In April, 300 firefighters struggled to contain a huge fire at the Distillex plant in North Shields.

The company later pleaded guilty to failing to ensure the safety of the public and its own employees.

At Newcastle Crown Court on Friday, Judge Peter Bullock fined the company 39,000, saying there had been a "gross failure of the management".


The question is what caused a residential area of a town to become like a war zone

Judge Peter Bullock
The fire was caused when an angle grinder was used to cut up a chemical container - an unsafe practice which produced sparks.

More than 500 people were evacuated after a series of explosions at the plant.

Following a lengthy Health and Safety Executive (HSE) investigation, Distillex, based in Leyland, Lancashire, was charged under the Health and Safety at Work Act 1974.

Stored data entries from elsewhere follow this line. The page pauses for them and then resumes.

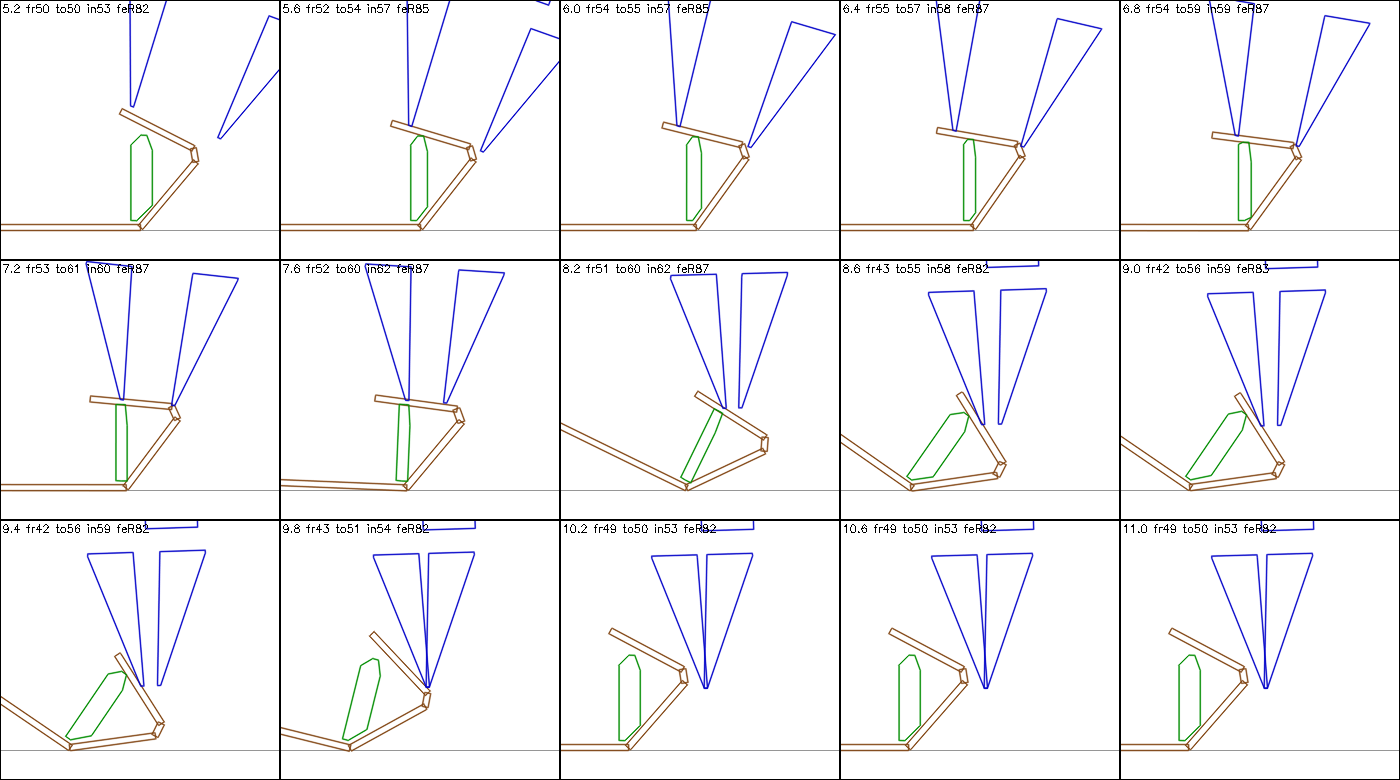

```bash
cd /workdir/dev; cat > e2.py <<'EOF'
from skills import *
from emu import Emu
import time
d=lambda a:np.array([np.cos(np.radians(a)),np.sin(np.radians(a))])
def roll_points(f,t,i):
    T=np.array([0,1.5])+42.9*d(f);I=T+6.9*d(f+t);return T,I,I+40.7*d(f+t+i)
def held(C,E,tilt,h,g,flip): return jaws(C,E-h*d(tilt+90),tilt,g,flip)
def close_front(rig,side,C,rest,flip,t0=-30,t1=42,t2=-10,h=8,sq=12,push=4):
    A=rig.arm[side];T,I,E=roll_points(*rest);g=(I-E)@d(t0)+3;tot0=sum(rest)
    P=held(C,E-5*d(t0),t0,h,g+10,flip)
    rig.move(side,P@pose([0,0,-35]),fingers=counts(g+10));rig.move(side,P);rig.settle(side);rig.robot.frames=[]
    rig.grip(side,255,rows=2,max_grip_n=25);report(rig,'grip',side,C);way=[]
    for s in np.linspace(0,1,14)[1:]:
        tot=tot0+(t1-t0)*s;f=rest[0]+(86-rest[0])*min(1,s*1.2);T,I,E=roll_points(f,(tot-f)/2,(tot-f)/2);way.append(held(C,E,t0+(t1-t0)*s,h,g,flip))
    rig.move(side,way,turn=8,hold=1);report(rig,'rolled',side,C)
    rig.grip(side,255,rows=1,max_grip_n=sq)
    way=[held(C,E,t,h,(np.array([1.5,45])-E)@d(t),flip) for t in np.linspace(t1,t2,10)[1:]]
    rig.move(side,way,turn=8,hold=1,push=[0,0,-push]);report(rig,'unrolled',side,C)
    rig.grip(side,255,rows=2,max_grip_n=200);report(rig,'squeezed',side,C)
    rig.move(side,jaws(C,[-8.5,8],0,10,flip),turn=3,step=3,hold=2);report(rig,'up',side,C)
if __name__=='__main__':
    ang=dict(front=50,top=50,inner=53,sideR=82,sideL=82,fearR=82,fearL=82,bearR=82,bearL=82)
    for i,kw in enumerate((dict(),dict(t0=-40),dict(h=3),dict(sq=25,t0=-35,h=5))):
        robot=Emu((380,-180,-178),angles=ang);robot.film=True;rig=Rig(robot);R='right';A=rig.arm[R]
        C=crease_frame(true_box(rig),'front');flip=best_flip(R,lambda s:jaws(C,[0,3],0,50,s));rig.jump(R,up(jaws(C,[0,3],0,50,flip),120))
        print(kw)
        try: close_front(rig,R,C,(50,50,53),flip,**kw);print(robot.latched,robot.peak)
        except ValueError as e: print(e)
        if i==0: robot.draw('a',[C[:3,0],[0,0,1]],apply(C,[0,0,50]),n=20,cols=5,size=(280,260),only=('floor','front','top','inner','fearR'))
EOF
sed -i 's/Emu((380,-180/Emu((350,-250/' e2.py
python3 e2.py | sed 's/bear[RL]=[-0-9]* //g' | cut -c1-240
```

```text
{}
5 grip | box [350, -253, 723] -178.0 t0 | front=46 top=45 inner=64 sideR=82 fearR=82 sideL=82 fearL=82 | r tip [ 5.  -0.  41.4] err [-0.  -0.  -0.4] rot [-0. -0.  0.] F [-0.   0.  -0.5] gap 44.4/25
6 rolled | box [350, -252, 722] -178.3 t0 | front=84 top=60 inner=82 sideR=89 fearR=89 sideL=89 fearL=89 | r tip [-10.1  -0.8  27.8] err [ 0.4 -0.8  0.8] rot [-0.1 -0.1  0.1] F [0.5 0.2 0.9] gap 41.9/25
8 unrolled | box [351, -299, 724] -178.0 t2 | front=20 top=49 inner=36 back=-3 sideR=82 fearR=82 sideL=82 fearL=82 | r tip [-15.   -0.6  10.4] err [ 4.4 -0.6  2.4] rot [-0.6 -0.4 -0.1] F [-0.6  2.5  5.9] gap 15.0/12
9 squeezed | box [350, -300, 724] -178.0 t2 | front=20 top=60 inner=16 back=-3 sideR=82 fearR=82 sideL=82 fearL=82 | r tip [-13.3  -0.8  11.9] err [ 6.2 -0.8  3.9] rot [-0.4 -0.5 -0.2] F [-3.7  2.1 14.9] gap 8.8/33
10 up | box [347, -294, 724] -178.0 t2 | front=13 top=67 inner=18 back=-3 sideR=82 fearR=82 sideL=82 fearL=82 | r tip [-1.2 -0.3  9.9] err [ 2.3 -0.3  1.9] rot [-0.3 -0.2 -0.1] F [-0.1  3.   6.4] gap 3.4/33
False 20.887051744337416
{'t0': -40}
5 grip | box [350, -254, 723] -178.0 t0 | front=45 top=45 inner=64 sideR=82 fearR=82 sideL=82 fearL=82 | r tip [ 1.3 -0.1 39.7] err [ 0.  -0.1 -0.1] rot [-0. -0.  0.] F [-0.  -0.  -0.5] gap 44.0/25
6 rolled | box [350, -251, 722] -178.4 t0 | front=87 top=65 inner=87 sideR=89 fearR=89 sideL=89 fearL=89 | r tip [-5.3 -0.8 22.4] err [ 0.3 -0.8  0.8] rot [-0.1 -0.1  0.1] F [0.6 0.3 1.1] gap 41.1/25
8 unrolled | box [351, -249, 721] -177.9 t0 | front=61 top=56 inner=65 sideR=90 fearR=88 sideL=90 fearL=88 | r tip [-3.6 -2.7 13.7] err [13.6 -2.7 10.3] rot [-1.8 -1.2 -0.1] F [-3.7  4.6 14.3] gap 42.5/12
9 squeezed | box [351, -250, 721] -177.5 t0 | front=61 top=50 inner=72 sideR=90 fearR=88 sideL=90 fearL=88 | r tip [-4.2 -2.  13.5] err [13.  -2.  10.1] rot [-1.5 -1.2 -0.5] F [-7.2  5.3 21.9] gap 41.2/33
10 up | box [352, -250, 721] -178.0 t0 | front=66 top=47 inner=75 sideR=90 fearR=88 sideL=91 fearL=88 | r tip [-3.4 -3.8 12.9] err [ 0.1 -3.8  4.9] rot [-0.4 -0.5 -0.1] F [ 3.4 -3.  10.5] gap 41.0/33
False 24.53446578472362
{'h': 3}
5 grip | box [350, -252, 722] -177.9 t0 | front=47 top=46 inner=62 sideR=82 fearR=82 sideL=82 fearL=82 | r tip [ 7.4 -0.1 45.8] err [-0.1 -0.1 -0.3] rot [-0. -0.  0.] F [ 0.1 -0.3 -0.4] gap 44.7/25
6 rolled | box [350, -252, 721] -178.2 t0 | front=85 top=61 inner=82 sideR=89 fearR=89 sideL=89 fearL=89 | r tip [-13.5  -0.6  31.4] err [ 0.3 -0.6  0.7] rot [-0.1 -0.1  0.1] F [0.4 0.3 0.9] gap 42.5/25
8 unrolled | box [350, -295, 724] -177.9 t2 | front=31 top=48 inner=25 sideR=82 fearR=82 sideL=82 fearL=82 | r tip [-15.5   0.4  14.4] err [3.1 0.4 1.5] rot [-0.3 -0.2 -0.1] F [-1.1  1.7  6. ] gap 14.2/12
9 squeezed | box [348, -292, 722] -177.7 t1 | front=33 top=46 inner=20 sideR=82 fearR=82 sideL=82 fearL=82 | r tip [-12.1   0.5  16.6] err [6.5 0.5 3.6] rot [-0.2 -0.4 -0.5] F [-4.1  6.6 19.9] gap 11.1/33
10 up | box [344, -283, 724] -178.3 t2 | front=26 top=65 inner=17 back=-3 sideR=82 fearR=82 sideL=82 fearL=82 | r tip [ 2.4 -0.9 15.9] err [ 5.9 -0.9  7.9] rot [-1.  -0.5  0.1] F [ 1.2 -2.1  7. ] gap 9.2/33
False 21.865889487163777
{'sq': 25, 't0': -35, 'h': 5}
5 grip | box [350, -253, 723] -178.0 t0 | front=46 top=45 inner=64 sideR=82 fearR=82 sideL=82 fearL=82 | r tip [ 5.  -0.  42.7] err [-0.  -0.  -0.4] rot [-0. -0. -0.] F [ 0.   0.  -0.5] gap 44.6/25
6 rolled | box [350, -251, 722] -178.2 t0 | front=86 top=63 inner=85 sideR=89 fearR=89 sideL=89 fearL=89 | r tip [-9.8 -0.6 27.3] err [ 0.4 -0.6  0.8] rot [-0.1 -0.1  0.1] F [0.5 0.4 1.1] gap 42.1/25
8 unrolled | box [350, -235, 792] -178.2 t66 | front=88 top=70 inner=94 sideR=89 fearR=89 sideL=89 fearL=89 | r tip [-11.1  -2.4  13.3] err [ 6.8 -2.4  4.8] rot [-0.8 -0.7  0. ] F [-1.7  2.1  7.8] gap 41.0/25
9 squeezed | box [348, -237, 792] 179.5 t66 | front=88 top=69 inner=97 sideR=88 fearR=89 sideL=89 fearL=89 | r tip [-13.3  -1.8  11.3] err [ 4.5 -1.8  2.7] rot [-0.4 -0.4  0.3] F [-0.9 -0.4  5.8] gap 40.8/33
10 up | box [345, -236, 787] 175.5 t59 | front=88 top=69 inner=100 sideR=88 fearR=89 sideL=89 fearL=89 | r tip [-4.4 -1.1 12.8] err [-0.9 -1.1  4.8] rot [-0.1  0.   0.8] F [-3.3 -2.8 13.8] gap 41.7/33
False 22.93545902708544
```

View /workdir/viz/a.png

At the time of the fire, the site held about 400,000 litres of chemicals, mostly those used in such substances as paint thinners.

The building was gutted along with a neighbouring site.

'Flying containers'

The fine was made up of a 17,000 for failing to ensure the safety of employees and 22,000 for failing to ensure the safety of the public.

Ordering Distillex to pay costs of 7,975, Judge Bullock added: "The question is what caused a residential area of a town to become like a war zone with flying containers and drums raining down on nearby businesses.

"It's really, simply human error, with an operator using an angle grinder."

Jeremy Freedman, representing the company, said the company had not deliberately broken the law.

"It was an unfortunate set of circumstances rather than a flagrant breach by Distillex."

After the hearing, HSE inspector Alex Keddie, said: "This case should be a reminder to all employers and operators of similar sites of the need for a very high standard of fire prevention and the serious consequences of getting it wrong."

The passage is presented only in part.